One interesting problem we worked on with our groups was figuring out the height of a giant using a picture of the giant's hand. We were also able to use any materials we wanted, such as a ruler or a calculator.

Image by Yasmine Khaizaran

After everyone had time to work on the problem, each group shared their technique on how they found their answer. Everyone's method was quite similar. We all started off by measuring our own heights and lengths of our hands, averaged out our measurements, and then used multiplication to figure out what the giant's height may be. Although everyone used similar techniques to solve, we each had different answers in the end. This is because we all have different heights and measurements which would alter what numbers we are using to calculate for the final response. This is such a fun and challenging activity that I will be sure to use in my classroom! My group's final response was 8"11. That's a tall giant!

One of my favourite parts of class is observing how we can use children's literature to learn and teach a math subject. We looked at a book called "If You Hopped Like A Frog" by David M. Shwartz. I found a picture book called "Centipede's 100 Shoes" by Tony Ross that would be another great book to read to the class before introducing the proportional reasoning unit to students. Using children's literature to introduce and talk about a math lesson is a fun way to engage students about learning the topic!

 Ross, T. (2003). Centipede's 100 Shoes. New York: H. Holt. 

Integrating Integers Into the Classroom

Welcome back!

This week's math class was all about integers. This was a unit that I didn't mind too much when I was in school. The rules of adding integers always stuck in my mind. A negative integer plus a negative integer makes a negative integer. A positive integer plus a positive integer makes a positive integer. A positive integer plus a negative integer equals a negative integer. When it comes to subtracting integers, it can become a little tricky. A rule that Sue taught us for subtracting two integers is called KFC.

KFC – Keep the first. Flip the minus sign.

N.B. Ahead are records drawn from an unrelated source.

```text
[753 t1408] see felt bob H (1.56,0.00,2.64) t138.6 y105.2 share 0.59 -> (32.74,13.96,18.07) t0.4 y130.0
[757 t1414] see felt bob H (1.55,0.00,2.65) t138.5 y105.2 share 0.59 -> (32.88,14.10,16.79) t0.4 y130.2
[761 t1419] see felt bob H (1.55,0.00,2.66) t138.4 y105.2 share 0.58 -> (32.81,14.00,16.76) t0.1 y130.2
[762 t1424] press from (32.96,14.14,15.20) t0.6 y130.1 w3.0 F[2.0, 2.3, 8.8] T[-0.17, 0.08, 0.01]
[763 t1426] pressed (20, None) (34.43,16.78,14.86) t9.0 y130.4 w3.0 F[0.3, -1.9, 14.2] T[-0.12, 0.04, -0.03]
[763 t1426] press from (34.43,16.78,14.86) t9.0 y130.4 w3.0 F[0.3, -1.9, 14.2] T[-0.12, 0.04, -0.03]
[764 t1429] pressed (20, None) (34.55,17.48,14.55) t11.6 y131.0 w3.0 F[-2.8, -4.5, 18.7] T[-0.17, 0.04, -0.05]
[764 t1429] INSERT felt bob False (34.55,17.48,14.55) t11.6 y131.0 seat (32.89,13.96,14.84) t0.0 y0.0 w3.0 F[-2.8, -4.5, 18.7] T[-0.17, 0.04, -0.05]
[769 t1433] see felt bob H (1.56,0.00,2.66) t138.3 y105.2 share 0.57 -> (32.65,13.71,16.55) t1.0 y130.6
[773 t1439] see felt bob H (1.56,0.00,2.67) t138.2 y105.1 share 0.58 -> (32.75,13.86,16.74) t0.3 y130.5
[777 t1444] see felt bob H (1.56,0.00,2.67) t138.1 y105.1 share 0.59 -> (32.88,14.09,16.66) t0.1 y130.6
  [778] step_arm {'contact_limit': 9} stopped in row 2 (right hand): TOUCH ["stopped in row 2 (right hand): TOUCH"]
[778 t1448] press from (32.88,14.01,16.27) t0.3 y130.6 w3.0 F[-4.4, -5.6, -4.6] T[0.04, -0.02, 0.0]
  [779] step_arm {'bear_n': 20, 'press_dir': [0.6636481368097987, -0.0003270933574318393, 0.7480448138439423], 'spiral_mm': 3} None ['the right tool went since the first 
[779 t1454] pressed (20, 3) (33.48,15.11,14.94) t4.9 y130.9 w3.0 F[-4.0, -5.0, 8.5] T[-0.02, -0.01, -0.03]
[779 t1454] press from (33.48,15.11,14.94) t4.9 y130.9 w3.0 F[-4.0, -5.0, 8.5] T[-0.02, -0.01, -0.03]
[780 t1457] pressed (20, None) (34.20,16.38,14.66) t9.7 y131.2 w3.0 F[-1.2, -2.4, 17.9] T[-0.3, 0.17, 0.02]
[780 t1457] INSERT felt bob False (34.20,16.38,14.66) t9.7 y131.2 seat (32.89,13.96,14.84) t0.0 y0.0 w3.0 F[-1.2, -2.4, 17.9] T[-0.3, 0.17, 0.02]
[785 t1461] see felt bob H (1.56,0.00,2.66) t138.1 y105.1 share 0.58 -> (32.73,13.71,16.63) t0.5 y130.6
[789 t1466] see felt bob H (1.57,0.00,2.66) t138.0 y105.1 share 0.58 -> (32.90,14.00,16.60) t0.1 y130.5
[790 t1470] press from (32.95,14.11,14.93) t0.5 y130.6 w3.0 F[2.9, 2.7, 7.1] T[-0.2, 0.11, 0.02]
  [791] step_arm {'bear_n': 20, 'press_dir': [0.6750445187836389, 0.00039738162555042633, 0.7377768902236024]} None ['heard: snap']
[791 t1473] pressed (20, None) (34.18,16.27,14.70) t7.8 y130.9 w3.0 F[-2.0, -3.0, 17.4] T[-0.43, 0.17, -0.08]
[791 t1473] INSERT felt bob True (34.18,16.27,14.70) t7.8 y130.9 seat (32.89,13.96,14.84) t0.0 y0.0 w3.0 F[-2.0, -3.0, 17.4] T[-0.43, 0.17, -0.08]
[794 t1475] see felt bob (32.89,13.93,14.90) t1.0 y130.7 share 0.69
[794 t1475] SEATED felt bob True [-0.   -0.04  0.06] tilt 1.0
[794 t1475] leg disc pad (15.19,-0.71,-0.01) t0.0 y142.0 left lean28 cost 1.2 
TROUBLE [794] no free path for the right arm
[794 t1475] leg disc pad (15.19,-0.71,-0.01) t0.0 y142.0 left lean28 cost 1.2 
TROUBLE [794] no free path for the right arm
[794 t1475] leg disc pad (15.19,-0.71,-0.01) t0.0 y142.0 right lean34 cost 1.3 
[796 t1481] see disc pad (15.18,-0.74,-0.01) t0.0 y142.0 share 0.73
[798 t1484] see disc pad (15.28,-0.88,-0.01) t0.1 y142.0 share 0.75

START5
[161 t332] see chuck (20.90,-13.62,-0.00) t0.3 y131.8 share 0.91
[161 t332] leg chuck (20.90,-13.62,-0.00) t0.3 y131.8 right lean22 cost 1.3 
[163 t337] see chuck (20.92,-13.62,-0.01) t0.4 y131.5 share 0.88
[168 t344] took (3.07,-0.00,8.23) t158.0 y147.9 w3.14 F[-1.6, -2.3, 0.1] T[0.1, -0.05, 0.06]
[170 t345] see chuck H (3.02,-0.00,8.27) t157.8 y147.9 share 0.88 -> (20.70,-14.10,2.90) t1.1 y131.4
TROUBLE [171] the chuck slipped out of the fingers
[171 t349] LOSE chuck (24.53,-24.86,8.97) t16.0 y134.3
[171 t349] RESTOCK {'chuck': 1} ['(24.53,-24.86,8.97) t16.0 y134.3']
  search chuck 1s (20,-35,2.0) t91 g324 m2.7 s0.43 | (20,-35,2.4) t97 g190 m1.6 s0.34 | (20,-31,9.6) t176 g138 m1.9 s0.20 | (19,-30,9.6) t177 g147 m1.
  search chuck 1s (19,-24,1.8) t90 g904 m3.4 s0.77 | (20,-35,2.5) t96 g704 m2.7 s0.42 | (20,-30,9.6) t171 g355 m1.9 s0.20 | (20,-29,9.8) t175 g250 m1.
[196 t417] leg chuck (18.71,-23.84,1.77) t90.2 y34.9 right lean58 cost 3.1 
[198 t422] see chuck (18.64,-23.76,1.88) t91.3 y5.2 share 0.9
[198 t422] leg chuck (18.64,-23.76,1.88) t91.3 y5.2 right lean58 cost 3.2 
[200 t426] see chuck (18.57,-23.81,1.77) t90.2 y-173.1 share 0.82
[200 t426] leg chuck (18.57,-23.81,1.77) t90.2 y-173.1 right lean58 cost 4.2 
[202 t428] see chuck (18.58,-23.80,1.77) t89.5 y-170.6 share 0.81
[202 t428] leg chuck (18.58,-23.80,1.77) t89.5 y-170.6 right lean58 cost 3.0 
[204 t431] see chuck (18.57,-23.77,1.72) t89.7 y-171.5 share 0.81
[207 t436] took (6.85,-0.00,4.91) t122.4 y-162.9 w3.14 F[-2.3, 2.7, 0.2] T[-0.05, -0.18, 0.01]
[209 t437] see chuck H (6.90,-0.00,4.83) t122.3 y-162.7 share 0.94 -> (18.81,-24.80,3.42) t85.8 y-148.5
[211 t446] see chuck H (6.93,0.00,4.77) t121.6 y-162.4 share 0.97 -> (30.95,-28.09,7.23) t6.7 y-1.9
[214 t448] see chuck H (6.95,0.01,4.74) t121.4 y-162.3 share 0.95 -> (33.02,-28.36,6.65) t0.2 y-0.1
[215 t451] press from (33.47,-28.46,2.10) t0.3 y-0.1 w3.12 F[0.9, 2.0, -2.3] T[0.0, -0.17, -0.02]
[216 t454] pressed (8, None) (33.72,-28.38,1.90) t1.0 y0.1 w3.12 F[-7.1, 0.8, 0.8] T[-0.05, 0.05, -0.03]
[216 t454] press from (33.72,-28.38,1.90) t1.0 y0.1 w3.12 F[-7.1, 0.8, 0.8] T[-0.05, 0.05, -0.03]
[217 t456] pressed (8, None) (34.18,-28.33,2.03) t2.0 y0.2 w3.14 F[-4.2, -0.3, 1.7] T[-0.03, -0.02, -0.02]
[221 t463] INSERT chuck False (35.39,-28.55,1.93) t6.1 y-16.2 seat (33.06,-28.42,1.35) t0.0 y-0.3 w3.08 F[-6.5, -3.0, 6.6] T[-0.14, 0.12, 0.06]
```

Change the second integer to the opposite.

For example, (-4) – (-7) becomes (-4) + 7 which equals 3.

We explored different types of activities that would be interesting to use in the classroom when covering this unit. For one activity called "Stick-it Together", we were provided with a word problem and we had to solve the answer and write it on a sticky note. Once we had our answer, we shared it with the rest of our group members and had to decide on one final solution that we all thought was correct. We then wrote our final solution and answer on a sticky note and stuck it on our worksheet. A lot of us realized that it was a tricky word problem and that we had solved the answer incorrectly because we did not read the question carefully.

Here is an image of our work:

Image by Yasmine Khaizaran

The question reads as follows: Mt.Everest, the highest elevation in Asia, is 29, 028 feet above sea level. The Dead Sea, the lowest elevation, is 1, 312 feet below the sea level. What is the different between these two elevations?

When I read the question, my initial instinct was to subtract the two numbers in order to solve for the answer. I thought because we were looking for the "difference", this meant that I would need to use subtraction. What I didn't realize was that the question states that The Dead Sea is "below elevation", in other words, it is a negative number. The correct way to solve would be to use the KFC method to subtract integers. This would mean keeping the first number (29, 028), flipping the subtraction sign into an addition sign, and then changing the negative number (-1, 312) into a positive number. From there, you would need to add the two positive integers in order to find the answer. As easy as this question was, many of us did not read the question thoroughly through, which caused us to make the slightest error.

This word problem was definitely challenging! It would be a great problem-solving activity to use in the classroom when teaching the integer unit to students.